市場に出回る大量の洋服の裏側で起こっていることを知り、私たちができる具体的な行動は何か、一緒に考えていきましょう。
ファッション業界が抱える課題や問題点
まずは、ファストファッションの定義や歴史、構造をおさえていきましょう。
そもそもファストファッションとは?
ファストファッション(fast fashion)とは、最新のトレンドを取り入れながら低価格に抑えた衣料品を、短いサイクルで世界的に大量生産・販売するファッションブランドやその業態のことを指します。
世界と日本のファストファッションブランド
具体的には、以下のようなブランドです。
- ZARA(スペイン、売上高業界世界第1位)
- H&M(スウェーデン、売上高業界世界第2位)
- UNIQLO(日本、売上高業界世界第3位)
- GAP(アメリカ、売上高業界世界第4位)
- SHEIN(中国)
- GU、しまむら(日本)
あなたのクローゼットの中にも、これらのファストファッションブランドの洋服が一着以上はあるのではないでしょうか。
なお、中国発のファストファッションブランド「SHEIN(シーイン)」は、Coresight Researchの推計によると、2022年時点で世界売上高が222億ドル(前年比約50%増)と、すでにUNIQLOを越え、ZARAやH&Mに並ぶ勢いで躍進しています。
ファストファッションの歴史
「早くて安い」ファストフードになぞらえて、「ファストファッション」という言葉は2000年代半ば頃から使われるようになりました。
2015年までの10年で、日本国内では先述の外資系ファストファッションの店舗数が倍増しました。日本の地方都市でも、イオンなどの大型ショッピングモールでは必ずといっていいほど出店されており、最新のトレンドファッションが地方でも安く手に入ります。
ファストファッションの構造
一着数百円から数千円で洋服が購入できるのは、製品の製造から販売までのサイクルが短く、大量生産していることが大きな理由の一つです。
モードファッションとファストファッションの商品企画サイクルの違い
パリやミラノ、NYにおけるモードファッションの商品企画は、流行色を決めるところから始まり、トレンドを設定します。展示会、コレクションの発表を経て、小売店での販売まで、約2年間という年月がかかります。

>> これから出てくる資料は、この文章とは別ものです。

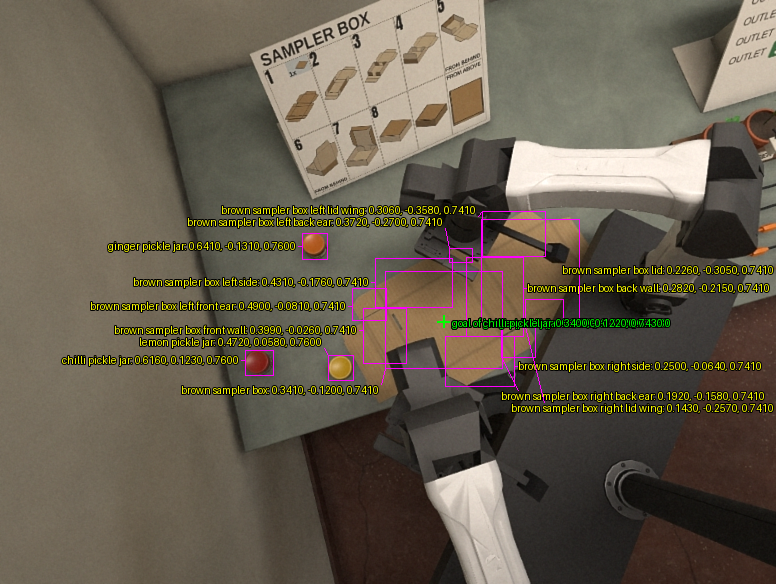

一方、ファストファッションの商品企画は、モードファッションの展示会やコレクション、都市部での流行などをベースに、短期間で商品を製造し、販売へと展開します。商品開発にかかる期間とコストを大幅に削減することができる半面、トレンドの後追いというビジネスモデルのため他ブランドとの差別化がしづらく、最大の訴求ポイントが価格になります。
そのため、大量生産・大量販売を前提に、頻繁に商品を入れ替えることで消費者を呼び込みます。
この大量生産・大量販売というビジネスモデルが、ファッション業界が抱える大きな問題を引き起こしているのです。
ファッション業界が抱える課題、問題点
服1着あたりの環境負荷
上図によると、服1着を作るために使われる水は浴槽約11杯分、CO2排出量はペットボトル約255本分と換算されています。洋服を作る工程は、素材の調達をはじめ紡績、染色、縫製、輸送とサプライチェーンが非常に長く、大量の化石燃料と水資源が必要になるのです。
世界の繊維生産量は年々増え続けており、レーヨンやポリエステルなどの合成繊維、プラスチックが大半を占めています。
ファッション業界の実態は繊維産業であり、私たちが身につけているもののほとんどにおいて、素材はもちろん製造工程や店舗販売に至るまで、プラスチック、つまり石油で成り立っているのです。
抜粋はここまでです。